Avec le zénith de Practicing Death derrière nous, le reste de l’album s’avère être beaucoup plus un mélange, parfois avec des rendements décroissants. Galeb Shashkov est de retour pour offrir une performance beaucoup plus assurée sur « Posthuman ». Tandis que « Darkhuman » et « DeadHuman », bien qu’un peu efficaces par endroits, commencent à redescendre sur un terrain déjà couvert, surtout ce dernier. L’effet de guitare de Mikalchenko sur le refrain de « DeadHuman » est mal jugé et frise le gadget, nous éloignant de l’environnement arctique que nous occupions auparavant.

Un dernier petit morceau de critique doit être réservé à la batterie : Il n’y a pas de batteur au générique, donc ils semblent programmés, alors que le ton et le placement sont à la hauteur de l’argent et du punch, il semble que les mêmes schémas réapparaissent sur le disque, ce qui donne un sentiment (peut-être injuste) de familiarité. Peut-être que cela fait partie de la vision de Dan, qui veut une sorte de froideur mécanique de la section rythmique, mais cela entraîne un certain décalage de la seconde moitié du disque. 

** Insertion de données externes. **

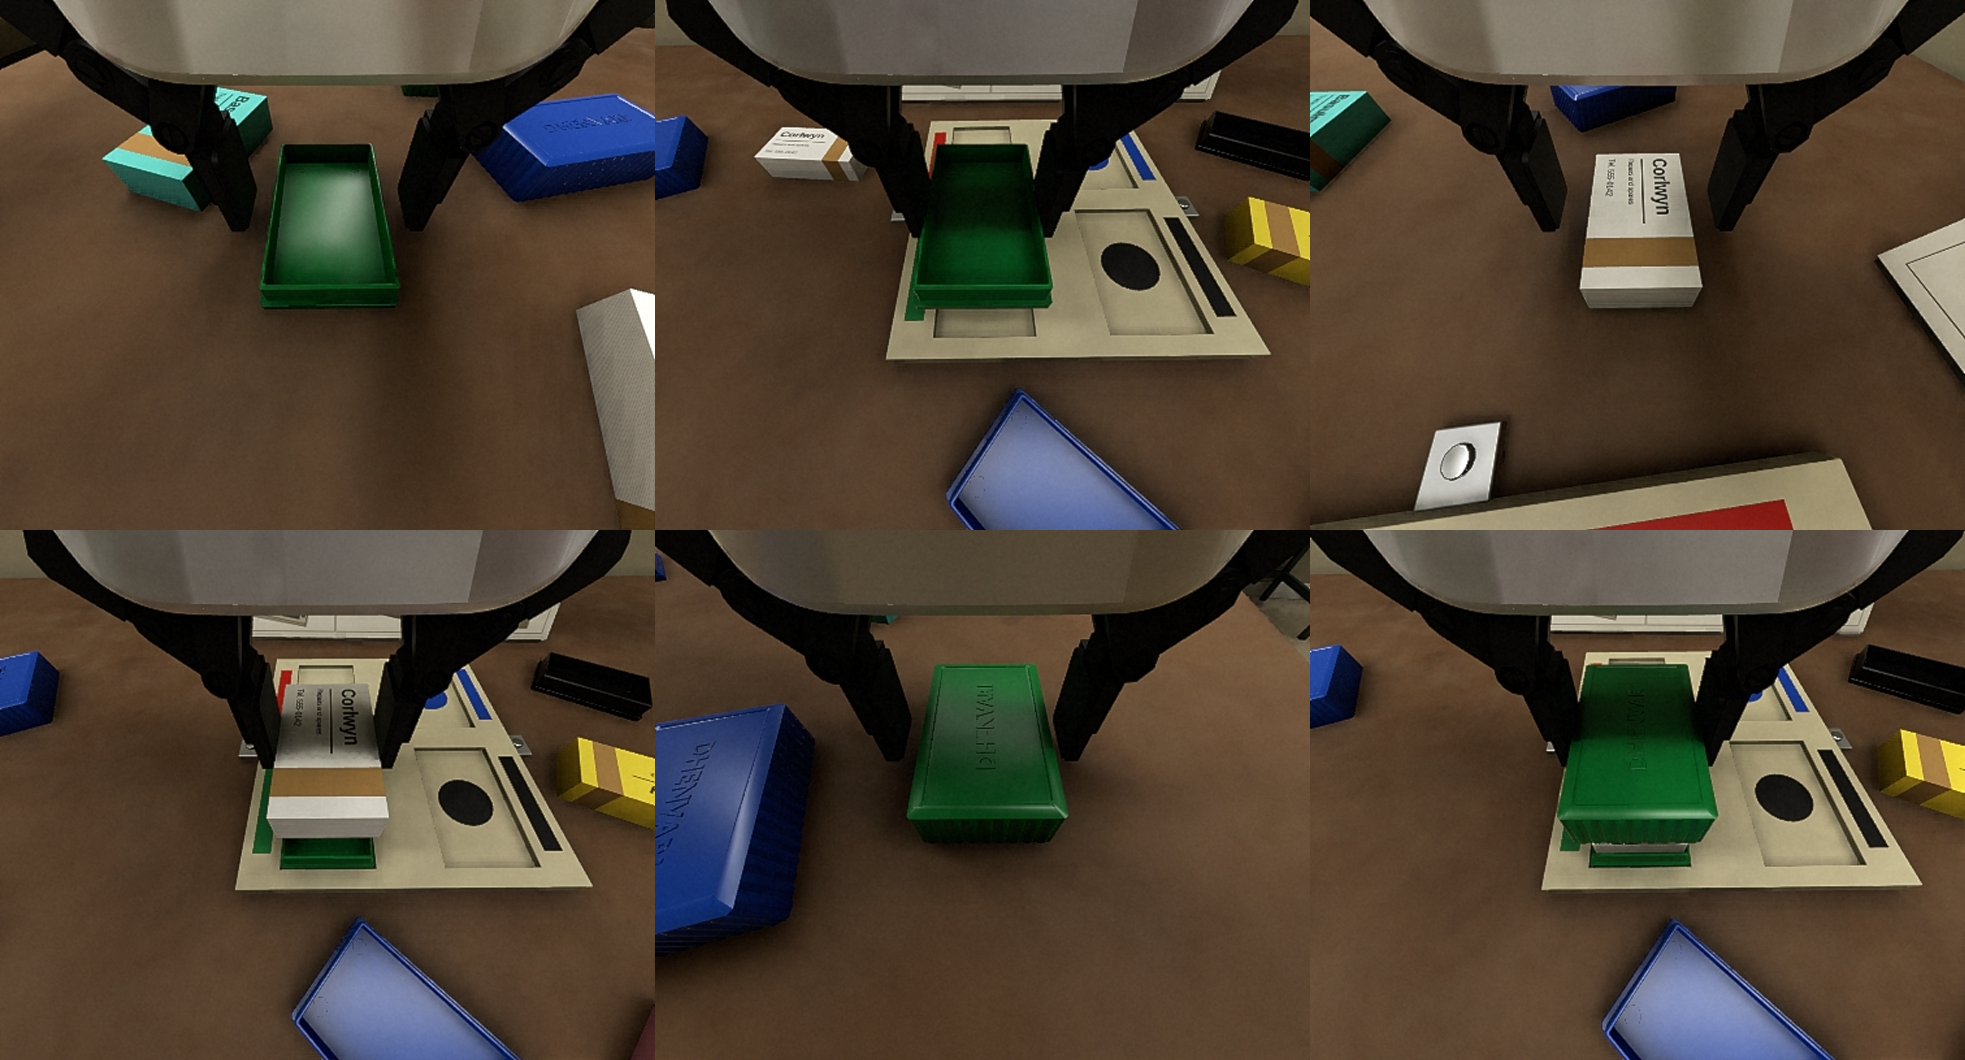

Dan Mikalchenko est un musicien fantastique et Raljarn est un combo intriguant : Sur le plan sonore et conceptuel, il a une vision incroyablement claire du projet et a ainsi livré un disque qui doit être jugé à l’aune des normes élevées qu’il a lui-même fixées.On ne peut que vous inviter à garder Raljarn sur votre radar ; Practicing Death est une base très solide, mais pour l’instant, ça n’est que cela et on peut qu’espérer que le meilleur de Raljarn est encore à venir. 

***1/2


Alkerdeel: « Slonk »

14 février 2021

Il y a quelques mois, le combo belge Briqueville avait sorti un brillant disque, Quelle un opus qui explorait la vacette doom des choses. Aujourdhui, d’Outre-Quiévrain agalement, Alkerdeel nous présente, avec leur disque Slonk,du doomy black metal de la même engeance.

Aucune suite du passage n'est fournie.